Перед полетом в Кишинев был просмотр американского фильма, действие которого происходит в тюрьме, в уголовной тюрьме: камера с унитазом, табуретками, чистая постель, горячая вода, во дворе играют в мяч…
Нэди научила меня, как можно в почему-то стоящей здесь маленькой плевательнице стирать белье: замочить его, а на оправке прополоскать. Надзиратели не могут этого не видеть, значит, это узаконенная стирка издевательство, значит, неспроста стоит эта маленькая плевательница. Мое прогнившее от грязи шерстяное платье не влезает в плевательницу.
Лубянка — это не тупость, даже не садизм, это продуманная система уничтожения человеческой личности.
Забрали Беатриче-Нину, от волнения заснуть невозможно, кого введут в камеру, смогу ли я услышать хоть слово о доме.
Ночью разговаривать нельзя, и Нэди шепчет, что это произойдет сейчас, вот-вот, свято место пусто не бывает, тюрьма лопается от количества людей, и в это время в Москве начинаются аресты.
Щелчок ключа.
Вводят несчастную пожилую еврейку, откуда-то из местечка под Куйбышевом, доставили самолетом, она совсем растеряна, полужива, ее обвиняют в сионизме, она не знает, что это такое, и я тоже не знаю: ее двоюродный брат, которому сейчас под восемьдесят лет и который родился в Америке, нашел все-таки свою русскую родню и появился у этой женщины после войны один раз, и вот теперь ее терзают, обвиняя в сионизме, кричат, что брат прилетал со специальным заданием.
Теперь я знаю о Нэди все: дед — коннозаводчик, выводил текинских коней, в революцию бежал со своей единственной дочерью в Германию, дочь вышла замуж за немца, появилась на свет Нэди, потом разорение и смерть деда, развод мамы с папой, и маленькая Нэди вместе с мамой оказалась в знаменитой русской колонии под Прагой.

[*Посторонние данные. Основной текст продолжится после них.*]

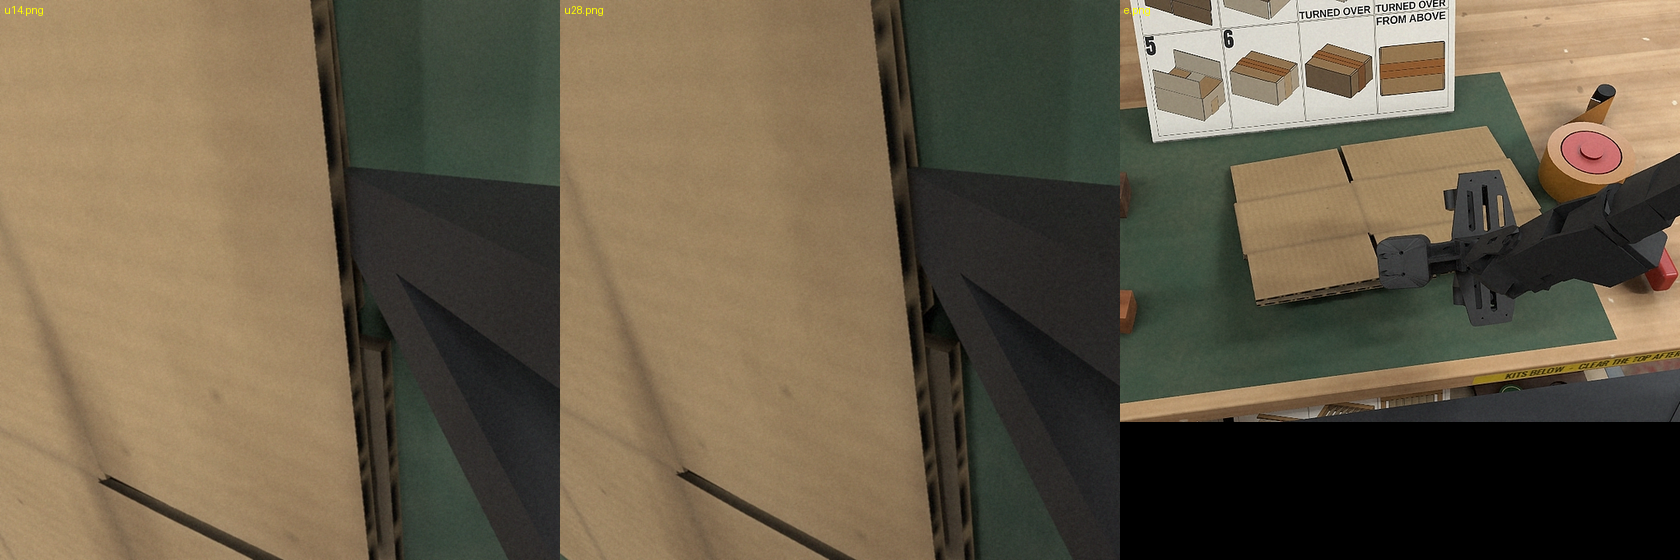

Вот откуда у нее такой блистательный русский язык — сочный, образный: у них в гимназии преподавала профессура Петербургского университета, и я впервые услышала мамины волжские выражения «проводить время шаны на маны», а когда мы с Левушкой засыпали за ужином, мама говорила «калмык душит». Они, эти эмигранты, более русские, чем мы, Нэди похожа на мою Тосю, та и вовсе вернулась из дикого Китая. Нэди крещена в русской церкви Надеждой.
После окончания гимназии Нэди поступила в медицинский институт, познакомилась с преподавателем Нейгебауэром и вышла за него замуж. Брак был спокойным, состоятельным. У Нейгебауэра была своя зубная клиника в центре Праги на Вацлавской площади, эта клиника и сейчас существует, но я промолчала, чтобы не сделать Нэди больно. Нэди помогала мужу в клинике, война, Нейгебауэр — еврей, ему пришлось бежать от немцев, а Нэди опять стала жить с мамой.